Raising money will be a high priority in the months ahead. With the planned IPO of 5pc of Saudi Aramco postponed indefinitely, the focus will be on Aramco's expected purchase of a majority stake in state petrochemicals giant Sabic. Aramco will be calling on international banks with a view to borrowing $50bn to fund the acquisition of most of the Public Investment Fund's 70pc stake in Sabic.

The Sabic takeover is part of Aramco's strategy of turning itself into a fully integrated energy firm on the international stage. As part of this process, preliminary work will begin in 2019 on the site in Yanbu on the Red Sea chosen for the proposed $20bn joint Aramco-Sabic venture to convert crude oil to chemicals. The project, with start-up planned for 2025, will process 400,000bl/d of crude oil to produce 9mn t/y of chemicals.

Aramco will also seek to expand its global network of refining and petrochemical interests, with plans to expand cooperation with both China and Russia. Ties with Russia, in particular, will strengthen still more in 2019, as the two giant oil producers seek to align themselves in adjusting oil production to keep the market in balance. Saudi energy minister Khalid al-Falih said in 2018 that "we need to establish the framework of long-term coordination" that will "allow us to bring production up or down".

Saudi Arabia and Russia are discussing a range of energy-related joint ventures, and Aramco is expected to take a final investment decision in 2019 on acquiring a share in Russia's Arctic LNG-2 project. Falih will also be looking for other global LNG ventures where Aramco might find a slot, as it prepares for the day when it imports natural gas.

There are compelling reasons why Saudi Arabia needs to polish up its image

While the downstream may receive most attention in 2019, the upstream—the current sole source of revenue to finance development in the kingdom—will not be overlooked. Saudi Arabia produced 10.48mn bl/d in August, and the average rose to 10.7mn bl/d in October. While the kingdom consistently says that its maximum capacity is 12mn bl/d, the likelihood is that this figure will not be put to the test in the coming year. With an eye on missing barrels from sanctioned Iran and economically and politically-challenged Venezuela, the kingdom is expected to maintain an operational capacity ceiling of around 11mn bl/d. It could also eventually call on an additional 250,000 bl/d, its portion of potential production from the Neutral Zone, which is shared with Kuwait. Recent talks to end the dispute that has kept oil from the shared fields shut in for the past four years ended without agreement, and there is no indication that Saudi Arabia will be in a hurry to find a resolution to the issue in the months ahead, given weak crude prices.

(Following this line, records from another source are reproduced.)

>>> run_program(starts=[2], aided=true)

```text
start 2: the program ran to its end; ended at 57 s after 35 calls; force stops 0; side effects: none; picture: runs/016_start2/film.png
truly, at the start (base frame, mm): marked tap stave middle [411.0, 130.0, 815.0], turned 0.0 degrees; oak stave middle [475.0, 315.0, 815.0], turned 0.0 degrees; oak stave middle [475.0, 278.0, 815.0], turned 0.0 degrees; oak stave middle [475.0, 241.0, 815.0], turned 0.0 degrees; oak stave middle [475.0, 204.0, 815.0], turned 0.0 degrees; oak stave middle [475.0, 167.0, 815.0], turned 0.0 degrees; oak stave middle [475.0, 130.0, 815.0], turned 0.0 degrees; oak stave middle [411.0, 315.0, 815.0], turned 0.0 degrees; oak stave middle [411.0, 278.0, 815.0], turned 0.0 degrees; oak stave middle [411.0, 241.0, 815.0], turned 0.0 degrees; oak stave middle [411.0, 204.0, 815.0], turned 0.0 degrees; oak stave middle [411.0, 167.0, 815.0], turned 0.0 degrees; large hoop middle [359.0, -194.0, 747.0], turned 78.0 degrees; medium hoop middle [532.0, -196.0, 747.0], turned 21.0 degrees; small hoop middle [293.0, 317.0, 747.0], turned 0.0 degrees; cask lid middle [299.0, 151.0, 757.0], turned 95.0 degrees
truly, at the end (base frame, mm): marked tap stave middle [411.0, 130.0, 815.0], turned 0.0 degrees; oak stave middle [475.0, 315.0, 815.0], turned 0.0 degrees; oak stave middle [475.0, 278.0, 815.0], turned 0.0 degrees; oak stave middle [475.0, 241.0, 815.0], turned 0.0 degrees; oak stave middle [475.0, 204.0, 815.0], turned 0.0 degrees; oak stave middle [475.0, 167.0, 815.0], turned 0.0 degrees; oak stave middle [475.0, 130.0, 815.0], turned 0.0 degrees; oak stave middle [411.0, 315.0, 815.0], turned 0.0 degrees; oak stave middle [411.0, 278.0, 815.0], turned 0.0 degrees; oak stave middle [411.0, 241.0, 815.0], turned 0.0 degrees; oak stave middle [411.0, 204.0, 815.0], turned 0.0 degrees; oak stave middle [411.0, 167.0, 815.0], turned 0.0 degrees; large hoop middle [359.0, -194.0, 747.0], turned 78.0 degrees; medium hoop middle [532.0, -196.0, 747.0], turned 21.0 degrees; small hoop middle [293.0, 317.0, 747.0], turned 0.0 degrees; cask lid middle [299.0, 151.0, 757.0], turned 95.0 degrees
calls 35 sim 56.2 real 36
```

Away from energy, Crown Prince Mohammed will be under pressure from his family and from Saudi allies to take whatever steps are needed to end the war in Yemen and lift the economic and diplomatic blockade of Qatar. UN-sponsored talks on Yemen can be expected during 2019, but swift progress is unlikely, not least because there are so many competing interests in the country. One difficult question is whether southern secessionists should be represented at the negotiating table. Another is whether it is realistic to find one man who can win the support of the many factions vying for influence.

Lifting the Qatar siege would, in theory, be a much easier job, given political will on both sides. But the Qataris, who have adjusted to life under blockade, will demand a high price in terms of public apologies from Saudi Arabia and its allies as a condition for agreeing to normal relations. The kingdom will not accept such terms, so the dispute that has poisoned the atmosphere in the Gulf and shown the GCC to be a toothless regional organisation is likely to fester through 2019.